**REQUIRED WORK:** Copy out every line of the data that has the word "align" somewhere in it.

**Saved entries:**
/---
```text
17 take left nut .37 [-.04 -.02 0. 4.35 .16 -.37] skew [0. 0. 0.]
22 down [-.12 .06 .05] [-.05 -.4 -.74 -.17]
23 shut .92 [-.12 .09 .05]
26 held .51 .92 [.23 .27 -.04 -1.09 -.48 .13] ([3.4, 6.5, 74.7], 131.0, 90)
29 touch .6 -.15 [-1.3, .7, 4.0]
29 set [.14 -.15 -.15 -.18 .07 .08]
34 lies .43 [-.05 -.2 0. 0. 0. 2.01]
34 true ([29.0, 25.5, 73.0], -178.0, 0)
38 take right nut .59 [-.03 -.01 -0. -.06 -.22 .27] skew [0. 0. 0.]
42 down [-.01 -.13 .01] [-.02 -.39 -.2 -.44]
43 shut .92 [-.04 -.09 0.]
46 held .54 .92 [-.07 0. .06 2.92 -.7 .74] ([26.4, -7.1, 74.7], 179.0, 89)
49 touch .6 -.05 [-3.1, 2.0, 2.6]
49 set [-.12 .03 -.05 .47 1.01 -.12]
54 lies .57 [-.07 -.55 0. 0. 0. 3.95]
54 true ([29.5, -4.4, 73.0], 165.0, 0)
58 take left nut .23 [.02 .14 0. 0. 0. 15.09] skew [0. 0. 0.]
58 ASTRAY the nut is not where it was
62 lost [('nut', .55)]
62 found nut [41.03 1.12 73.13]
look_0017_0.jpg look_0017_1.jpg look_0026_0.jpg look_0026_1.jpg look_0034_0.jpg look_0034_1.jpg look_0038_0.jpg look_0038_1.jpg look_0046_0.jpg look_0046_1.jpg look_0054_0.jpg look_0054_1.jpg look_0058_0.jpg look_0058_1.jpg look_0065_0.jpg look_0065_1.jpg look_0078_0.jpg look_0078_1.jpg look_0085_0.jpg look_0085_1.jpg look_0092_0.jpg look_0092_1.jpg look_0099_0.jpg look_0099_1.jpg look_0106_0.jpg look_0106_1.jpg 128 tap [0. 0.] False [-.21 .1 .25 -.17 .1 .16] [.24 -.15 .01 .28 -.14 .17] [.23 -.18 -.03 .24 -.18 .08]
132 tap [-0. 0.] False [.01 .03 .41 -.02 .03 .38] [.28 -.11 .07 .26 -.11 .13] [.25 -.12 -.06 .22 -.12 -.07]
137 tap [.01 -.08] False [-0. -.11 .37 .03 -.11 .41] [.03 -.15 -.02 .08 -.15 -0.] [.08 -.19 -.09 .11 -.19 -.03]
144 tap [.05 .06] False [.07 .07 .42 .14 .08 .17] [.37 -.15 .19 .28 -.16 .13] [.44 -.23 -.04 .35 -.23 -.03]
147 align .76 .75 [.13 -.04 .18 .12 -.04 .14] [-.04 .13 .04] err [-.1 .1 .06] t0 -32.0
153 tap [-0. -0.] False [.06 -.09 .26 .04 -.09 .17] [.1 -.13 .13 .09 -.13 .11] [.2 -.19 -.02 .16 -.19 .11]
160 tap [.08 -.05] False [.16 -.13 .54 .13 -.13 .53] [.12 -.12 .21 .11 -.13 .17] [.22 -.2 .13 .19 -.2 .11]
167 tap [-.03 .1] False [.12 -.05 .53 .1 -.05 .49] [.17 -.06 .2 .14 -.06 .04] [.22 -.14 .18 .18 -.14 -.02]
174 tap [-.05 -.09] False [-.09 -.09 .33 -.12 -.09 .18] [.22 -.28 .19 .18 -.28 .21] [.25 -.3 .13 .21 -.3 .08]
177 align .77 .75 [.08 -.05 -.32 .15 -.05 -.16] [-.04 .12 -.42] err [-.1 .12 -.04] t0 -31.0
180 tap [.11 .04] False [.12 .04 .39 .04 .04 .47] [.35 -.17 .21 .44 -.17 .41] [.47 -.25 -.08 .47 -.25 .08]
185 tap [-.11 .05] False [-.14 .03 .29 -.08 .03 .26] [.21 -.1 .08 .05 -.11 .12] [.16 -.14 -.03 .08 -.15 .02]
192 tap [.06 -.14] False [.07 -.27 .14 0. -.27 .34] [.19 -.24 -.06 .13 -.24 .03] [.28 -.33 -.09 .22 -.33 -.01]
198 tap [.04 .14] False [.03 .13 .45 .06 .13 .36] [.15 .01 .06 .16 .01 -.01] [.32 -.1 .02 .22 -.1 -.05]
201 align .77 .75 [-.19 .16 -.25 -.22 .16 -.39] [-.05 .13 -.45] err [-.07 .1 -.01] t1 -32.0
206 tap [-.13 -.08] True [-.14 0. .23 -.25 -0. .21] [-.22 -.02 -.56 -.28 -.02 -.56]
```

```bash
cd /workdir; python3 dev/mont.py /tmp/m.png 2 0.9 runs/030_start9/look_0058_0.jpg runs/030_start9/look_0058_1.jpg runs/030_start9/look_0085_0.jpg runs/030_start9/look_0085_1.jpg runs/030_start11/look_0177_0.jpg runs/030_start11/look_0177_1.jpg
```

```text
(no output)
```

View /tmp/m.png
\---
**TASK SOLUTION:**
147 align .76 .75 [.13 -.04 .18 .12 -.04 .14] [-.04 .13 .04] err [-.1 .1 .06] t0 -32.0
177 align .77 .75 [.08 -.05 -.32 .15 -.05 -.16] [-.04 .12 -.42] err [-.1 .12 -.04] t0 -31.0
201 align .77 .75 [-.19 .16 -.25 -.22 .16 -.39] [-.05 .13 -.45] err [-.07 .1 -.01] t1 -32.0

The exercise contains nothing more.